To the extent that people say the system is broken, I would reject that as a too-simple thought. There is no system.
So let's design one. The fatal problem that all of our people in Washington have -- and many people have in the country: They've come to believe that the system is "broken." That's like saying, 'I've got a broken car.' And you're going to go out and you're going to fix it. And you go in the garage and you find out, 'Oh, I forgot. I don't have a car.' You can't fix something that doesn't exist. Nobody ever designed this to be a system. Nobody's ever sat down to say here's where we want to be in the future. That's what we're trying to do. We're trying to get across the message that we've got things that aren't working. Yes, we have a catastrophe coming at us. It's not a crisis yet. But it will be. It's a crisis because we know it will be when Medicare hits. We're going to go bankrupt. Medicare is orders of magnitude more of a significant financial problem for this country than Social Security is, and it's coming in the next four, five years. Big-time, with all the people retiring. Seeing that and looking at it should be actually a releasing truth because we're gonna have a major crisis, number one, and number two, we don't have a system. We should say, OK, let's go design a system. Let's start from scratch and create one with a patient at the center.
THE PROBLEM WITH HEALTH INSURANCE
One of the problems we have in this country, that interferes with doing with what I'm talking about ... is the way insurance is structured in this country. We have a public and private insurance system in this country. ... When you're under 65, you're in the private system. When you're over 65, you're now in the public system. Now what does that mean?
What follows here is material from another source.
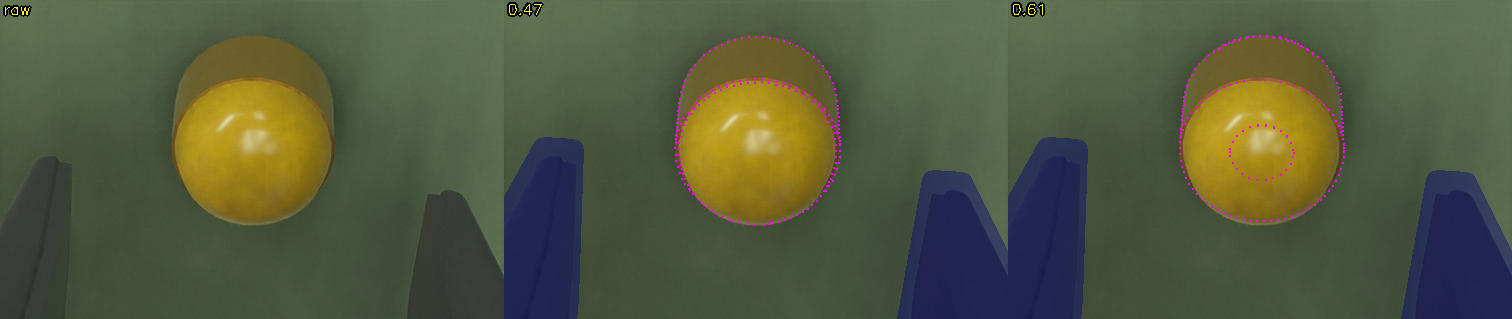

That means the insurance companies don't have a real incentive to keep you as healthy as you could be. ... Example: You get diabetes when you're 50. Insurance companies and your employers right now ... will give you as much care or as little care as they can get away with. There's no incentive for them to invest more in keeping you really, really healthy because when you get all your complications from diabetes, you'll get them when you're 70, 75. Complications occur 20 years later. Then it's all Medicare's problem.
We need to have insurance companies get their reward for keeping you healthy ... invest when you're younger, so at later years, they get a return on their investment by keeping you out of the hospital. Which is, after all, what you want. We need to get it all aligned so the insurance companies, by giving you health and wellness -- they get a reward. The providers giving you health and wellness and chronic management -- they get a reward. That's what I mean by putting the patient at the center. It's a total different change in the way you would structure this, and that's what we're espousing as we look toward what the future can maybe look and feel like.
MANDATES AND HEALTH COVERAGE
I think we've already answered the question about mandates. All the people who work and get a paycheck in this country are buying health care for other people. It's your Medicare deduction.
I don't remember that we were given a choice about that. That was mandated. ... We're telling people you've got to buy insurance for other people. We've never said you gotta buy your own. Now, you tell me if that makes any sense?
I know and I understand that mandates won't mean everybody will be insured. There's still going to be people, just like there are in the automobile industry, who don't buy insurance. I understand that. But there should be an expectation that people are contributing to their insurance. It ought to be mandated, and there ought to be a penalty if they don't participate.